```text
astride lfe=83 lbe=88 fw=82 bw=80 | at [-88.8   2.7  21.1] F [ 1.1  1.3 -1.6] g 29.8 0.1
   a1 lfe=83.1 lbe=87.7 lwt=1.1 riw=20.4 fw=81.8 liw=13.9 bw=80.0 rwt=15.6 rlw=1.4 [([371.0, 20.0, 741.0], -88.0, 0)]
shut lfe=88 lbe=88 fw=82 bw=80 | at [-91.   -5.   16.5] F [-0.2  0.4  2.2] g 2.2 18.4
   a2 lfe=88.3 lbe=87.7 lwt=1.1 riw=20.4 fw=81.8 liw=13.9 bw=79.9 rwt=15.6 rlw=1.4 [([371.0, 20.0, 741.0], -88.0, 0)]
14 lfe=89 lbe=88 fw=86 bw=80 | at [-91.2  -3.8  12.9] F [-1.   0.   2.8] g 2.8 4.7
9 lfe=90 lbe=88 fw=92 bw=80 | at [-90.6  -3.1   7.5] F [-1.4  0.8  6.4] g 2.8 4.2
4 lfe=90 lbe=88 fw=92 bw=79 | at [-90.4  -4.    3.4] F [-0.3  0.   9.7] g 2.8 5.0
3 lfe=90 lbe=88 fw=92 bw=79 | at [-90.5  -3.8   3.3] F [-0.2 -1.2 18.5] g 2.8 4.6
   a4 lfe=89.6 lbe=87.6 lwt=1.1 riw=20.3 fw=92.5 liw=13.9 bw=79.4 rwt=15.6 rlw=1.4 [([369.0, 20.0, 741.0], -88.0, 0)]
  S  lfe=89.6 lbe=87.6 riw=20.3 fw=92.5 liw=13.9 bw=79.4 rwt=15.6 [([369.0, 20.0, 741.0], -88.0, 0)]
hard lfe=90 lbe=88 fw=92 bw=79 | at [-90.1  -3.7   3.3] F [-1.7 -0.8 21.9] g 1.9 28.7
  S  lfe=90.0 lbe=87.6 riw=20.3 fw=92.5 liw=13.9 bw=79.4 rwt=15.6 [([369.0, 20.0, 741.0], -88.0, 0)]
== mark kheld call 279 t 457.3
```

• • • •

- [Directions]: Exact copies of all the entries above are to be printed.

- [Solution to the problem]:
```text
astride lfe=83 lbe=88 fw=82 bw=80 | at [-88.8   2.7  21.1] F [ 1.1  1.3 -1.6] g 29.8 0.1
   a1 lfe=83.1 lbe=87.7 lwt=1.1 riw=20.4 fw=81.8 liw=13.9 bw=80.0 rwt=15.6 rlw=1.4 [([371.0, 20.0, 741.0], -88.0, 0)]
shut lfe=88 lbe=88 fw=82 bw=80 | at [-91.   -5.   16.5] F [-0.2  0.4  2.2] g 2.2 18.4
   a2 lfe=88.3 lbe=87.7 lwt=1.1 riw=20.4 fw=81.8 liw=13.9 bw=79.9 rwt=15.6 rlw=1.4 [([371.0, 20.0, 741.0], -88.0, 0)]
14 lfe=89 lbe=88 fw=86 bw=80 | at [-91.2  -3.8  12.9] F [-1.   0.   2.8] g 2.8 4.7
9 lfe=90 lbe=88 fw=92 bw=80 | at [-90.6  -3.1   7.5] F [-1.4  0.8  6.4] g 2.8 4.2
4 lfe=90 lbe=88 fw=92 bw=79 | at [-90.4  -4.    3.4] F [-0.3  0.   9.7] g 2.8 5.0
3 lfe=90 lbe=88 fw=92 bw=79 | at [-90.5  -3.8   3.3] F [-0.2 -1.2 18.5] g 2.8 4.6
   a4 lfe=89.6 lbe=87.6 lwt=1.1 riw=20.3 fw=92.5 liw=13.9 bw=79.4 rwt=15.6 rlw=1.4 [([369.0, 20.0, 741.0], -88.0, 0)]
  S  lfe=89.6 lbe=87.6 riw=20.3 fw=92.5 liw=13.9 bw=79.4 rwt=15.6 [([369.0, 20.0, 741.0], -88.0, 0)]
hard lfe=90 lbe=88 fw=92 bw=79 | at [-90.1  -3.7   3.3] F [-1.7 -0.8 21.9] g 1.9 28.7
  S  lfe=90.0 lbe=87.6 riw=20.3 fw=92.5 liw=13.9 bw=79.4 rwt=15.6 [([369.0, 20.0, 741.0], -88.0, 0)]
== mark kheld call 279 t 457.3
```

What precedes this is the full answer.